There's no other way to encounter the magnificent palaces and buildings which line the Canal than by water. i would imagine wandering along a dim and dirty back street to turn a corner and behold this special view just wouldn't be the same. In this respect, I'm glad we jumped on the bus. However, after a journey that seemed to last about as long as a wet Tuesday afternoon in Airdrie, and being thoroughly depressed by the shoogliest 'cruise' I've ever experienced...not to mention the almost deafening roar from the engines, we couldn't wait to get off the bliddy thing. Sheesh, it was so slow and uncomfortable, I think I'd sooner have swam the length of the Canal Byronesque-style.
So, instead of travelling all the way to St Mark's, we jumped ship at the Rialto...Bridge, that is. The Rialto Bridge is one of the most familiar views on the Grand Canal and dates from 1588 (just a year before the water bus set out). The Rialto is pretty impressive and even the masses of tourists don't quite manage to spoil it (no matter how hard they try with litter and half-eaten foodstuffs). There has been a bridge here for centuries linking the two commercial districts of the city and i think it's been centuries since the streets around it were cleaned! Still fantastically impressive though.

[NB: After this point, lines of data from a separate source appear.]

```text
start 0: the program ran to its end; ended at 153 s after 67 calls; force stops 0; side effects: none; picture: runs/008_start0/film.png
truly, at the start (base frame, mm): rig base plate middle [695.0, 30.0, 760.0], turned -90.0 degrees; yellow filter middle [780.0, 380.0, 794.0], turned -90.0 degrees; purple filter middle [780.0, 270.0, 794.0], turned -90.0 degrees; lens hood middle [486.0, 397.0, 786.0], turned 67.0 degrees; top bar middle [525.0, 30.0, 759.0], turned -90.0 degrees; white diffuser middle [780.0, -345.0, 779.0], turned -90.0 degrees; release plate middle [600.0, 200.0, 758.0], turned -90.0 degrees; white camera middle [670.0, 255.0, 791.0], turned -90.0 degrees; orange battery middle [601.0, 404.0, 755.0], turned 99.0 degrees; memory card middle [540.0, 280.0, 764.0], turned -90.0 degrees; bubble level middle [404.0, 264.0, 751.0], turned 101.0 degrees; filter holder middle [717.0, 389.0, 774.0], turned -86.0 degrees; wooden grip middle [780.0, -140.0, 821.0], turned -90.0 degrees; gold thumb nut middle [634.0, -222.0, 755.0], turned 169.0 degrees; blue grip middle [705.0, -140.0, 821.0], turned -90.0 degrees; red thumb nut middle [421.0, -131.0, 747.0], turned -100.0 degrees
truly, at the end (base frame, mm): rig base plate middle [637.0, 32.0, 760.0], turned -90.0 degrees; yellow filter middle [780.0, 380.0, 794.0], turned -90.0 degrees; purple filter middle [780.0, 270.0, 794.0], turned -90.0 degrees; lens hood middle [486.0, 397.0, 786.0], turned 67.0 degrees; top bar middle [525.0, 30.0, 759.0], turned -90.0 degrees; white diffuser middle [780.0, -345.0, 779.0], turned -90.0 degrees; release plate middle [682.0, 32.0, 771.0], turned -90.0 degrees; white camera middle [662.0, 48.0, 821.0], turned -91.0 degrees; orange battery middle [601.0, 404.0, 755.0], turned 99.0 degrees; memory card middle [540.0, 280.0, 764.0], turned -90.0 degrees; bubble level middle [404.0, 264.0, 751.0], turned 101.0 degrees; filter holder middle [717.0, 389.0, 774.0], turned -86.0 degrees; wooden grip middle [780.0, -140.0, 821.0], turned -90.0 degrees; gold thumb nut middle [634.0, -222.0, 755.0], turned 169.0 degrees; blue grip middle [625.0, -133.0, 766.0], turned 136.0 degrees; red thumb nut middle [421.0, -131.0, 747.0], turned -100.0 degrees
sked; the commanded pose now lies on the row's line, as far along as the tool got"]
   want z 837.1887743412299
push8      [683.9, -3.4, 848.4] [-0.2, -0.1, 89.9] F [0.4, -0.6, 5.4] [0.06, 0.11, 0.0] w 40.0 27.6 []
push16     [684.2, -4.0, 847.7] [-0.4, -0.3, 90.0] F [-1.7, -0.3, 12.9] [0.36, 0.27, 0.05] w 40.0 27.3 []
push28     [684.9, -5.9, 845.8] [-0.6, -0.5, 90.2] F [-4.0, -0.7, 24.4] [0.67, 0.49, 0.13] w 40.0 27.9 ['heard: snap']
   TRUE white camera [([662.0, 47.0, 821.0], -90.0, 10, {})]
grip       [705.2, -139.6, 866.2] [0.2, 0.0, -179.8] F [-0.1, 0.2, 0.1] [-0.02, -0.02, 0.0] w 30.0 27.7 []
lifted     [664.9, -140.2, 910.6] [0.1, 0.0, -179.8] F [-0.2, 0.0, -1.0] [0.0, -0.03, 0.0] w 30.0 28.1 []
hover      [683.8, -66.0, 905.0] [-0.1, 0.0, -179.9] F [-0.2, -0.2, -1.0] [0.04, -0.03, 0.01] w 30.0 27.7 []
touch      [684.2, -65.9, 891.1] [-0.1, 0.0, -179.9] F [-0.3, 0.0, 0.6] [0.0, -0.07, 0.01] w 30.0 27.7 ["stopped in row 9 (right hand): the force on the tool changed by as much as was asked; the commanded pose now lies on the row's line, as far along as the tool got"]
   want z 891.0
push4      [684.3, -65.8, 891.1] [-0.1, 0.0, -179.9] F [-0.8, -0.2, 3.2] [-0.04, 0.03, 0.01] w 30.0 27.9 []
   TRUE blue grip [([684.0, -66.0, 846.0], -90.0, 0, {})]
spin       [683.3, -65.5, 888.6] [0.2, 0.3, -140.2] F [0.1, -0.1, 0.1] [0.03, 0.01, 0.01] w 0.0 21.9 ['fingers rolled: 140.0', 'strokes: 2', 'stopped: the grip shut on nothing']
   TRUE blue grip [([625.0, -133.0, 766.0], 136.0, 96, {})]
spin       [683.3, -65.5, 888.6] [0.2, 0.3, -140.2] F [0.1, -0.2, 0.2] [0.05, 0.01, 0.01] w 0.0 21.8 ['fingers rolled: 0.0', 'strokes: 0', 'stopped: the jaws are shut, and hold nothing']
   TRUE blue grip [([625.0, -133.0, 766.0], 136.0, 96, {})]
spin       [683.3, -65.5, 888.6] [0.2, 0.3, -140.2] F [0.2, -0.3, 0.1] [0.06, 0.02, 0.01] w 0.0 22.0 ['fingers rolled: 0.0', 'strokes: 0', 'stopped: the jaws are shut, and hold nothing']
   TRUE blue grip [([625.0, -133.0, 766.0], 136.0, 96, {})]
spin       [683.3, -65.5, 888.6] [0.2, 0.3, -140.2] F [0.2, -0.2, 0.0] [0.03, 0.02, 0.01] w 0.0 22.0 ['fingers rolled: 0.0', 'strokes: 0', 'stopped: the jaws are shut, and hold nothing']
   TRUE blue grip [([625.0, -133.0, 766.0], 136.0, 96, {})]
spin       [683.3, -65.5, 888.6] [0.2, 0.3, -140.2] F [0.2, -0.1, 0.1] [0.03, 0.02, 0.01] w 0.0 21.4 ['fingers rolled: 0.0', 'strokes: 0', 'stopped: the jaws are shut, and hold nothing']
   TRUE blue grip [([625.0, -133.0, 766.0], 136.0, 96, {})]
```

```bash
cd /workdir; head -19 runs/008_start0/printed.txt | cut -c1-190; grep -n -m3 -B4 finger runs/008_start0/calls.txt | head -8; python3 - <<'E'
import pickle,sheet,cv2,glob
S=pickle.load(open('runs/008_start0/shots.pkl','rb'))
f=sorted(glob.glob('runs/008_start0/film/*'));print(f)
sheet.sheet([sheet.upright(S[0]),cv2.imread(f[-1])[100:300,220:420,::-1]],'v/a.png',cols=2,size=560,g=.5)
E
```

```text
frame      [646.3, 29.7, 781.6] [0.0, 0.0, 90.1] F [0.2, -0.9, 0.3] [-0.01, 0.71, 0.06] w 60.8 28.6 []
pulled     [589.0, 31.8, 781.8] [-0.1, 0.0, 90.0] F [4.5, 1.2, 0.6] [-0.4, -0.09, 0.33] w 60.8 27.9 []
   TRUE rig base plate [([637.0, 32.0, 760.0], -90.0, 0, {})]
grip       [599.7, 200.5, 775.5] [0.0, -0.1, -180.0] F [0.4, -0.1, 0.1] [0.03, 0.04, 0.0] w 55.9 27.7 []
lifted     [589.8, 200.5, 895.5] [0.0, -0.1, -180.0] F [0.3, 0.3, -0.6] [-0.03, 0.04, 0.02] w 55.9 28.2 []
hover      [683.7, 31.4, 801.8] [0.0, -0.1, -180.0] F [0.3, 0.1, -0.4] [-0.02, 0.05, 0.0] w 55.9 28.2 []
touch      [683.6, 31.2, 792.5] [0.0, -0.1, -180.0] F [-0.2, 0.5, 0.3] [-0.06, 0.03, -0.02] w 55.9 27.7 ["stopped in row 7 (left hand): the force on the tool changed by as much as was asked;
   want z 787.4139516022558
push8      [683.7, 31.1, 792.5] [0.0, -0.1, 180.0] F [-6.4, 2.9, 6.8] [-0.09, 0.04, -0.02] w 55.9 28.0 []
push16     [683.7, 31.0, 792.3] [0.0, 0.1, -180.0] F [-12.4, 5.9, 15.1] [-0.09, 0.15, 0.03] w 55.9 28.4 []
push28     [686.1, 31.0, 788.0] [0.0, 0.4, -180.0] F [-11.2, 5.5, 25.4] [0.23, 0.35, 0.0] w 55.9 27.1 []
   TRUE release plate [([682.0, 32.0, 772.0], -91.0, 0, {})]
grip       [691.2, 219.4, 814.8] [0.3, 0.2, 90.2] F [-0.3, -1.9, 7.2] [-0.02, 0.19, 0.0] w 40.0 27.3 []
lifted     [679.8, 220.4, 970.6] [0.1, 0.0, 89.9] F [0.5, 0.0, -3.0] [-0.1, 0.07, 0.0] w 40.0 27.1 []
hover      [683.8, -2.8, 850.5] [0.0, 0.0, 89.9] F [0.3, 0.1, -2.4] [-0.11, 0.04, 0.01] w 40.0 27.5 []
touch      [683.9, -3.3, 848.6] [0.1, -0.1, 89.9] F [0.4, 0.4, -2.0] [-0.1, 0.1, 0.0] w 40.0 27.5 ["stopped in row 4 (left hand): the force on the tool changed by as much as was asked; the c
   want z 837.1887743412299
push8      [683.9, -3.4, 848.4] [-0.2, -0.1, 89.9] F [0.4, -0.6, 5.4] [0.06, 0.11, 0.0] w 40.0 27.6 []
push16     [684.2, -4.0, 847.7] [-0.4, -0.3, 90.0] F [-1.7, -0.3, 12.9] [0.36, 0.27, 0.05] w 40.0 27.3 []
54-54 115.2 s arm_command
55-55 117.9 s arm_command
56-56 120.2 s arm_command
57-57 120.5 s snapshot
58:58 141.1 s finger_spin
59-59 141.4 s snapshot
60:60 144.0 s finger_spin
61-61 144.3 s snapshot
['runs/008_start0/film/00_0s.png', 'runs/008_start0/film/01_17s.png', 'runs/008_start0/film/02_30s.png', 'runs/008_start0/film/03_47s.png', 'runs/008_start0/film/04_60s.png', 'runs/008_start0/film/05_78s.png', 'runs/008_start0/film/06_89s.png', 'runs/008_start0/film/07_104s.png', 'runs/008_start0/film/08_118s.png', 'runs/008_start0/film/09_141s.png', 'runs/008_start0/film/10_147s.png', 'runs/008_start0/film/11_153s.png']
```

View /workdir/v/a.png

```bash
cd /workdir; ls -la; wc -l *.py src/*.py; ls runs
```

What else is ther to see on the Grand Canal? Apart from the water, there are oodles of fancy buildings. This was, and probably still is, the high rent area of Venice so it follows that most of the residents were not short of a ducat or two. Palaces literally rise from the water. Most have no pedestrian access (not on the canal side at least) but a simple, or not so simple, mooring point.
As far as I'm aware, there's only one area where you can actually walk along the banks of the canal and that is next to the Rialto. Naturally, this is lined with restaurants which are invariably overcrowded and overpriced.
Quick tip: If you simply must have a trip on a gondola, and are either too financially stretched (or too smart) to fork out upwards of £60 to sit in a dirty, stinking, stretch of stagnant canal in a gondola jam, you can take a ferry across the Grand Canal in a Traghetto (a slightly larger version og a gondola) for less than one euro.
The Grand Canal is a busy thoroughfare as there's no road transport n Venice and everything is transported by boat. With the constant buzz of of the sleek water taxis (very expensive) the chundering thundering water busses and gliding swish of the gondolas (very expensive), it's not exactly quiet. In fact I couldn't make out one chorus of O Sole Mio from the gondoliers. We had lunch in a small restaurant just off the canal which was very good, very friendly and not touristically priced but still afforded a partial view of the canal and its hustle and bustle. So much so, that mid-meal, we were treated to the spectactle of a police chase with sirens blaring. A police boat whizzing down the canal chasing the bad guys was certainly a different way to liven up lunch time chatter.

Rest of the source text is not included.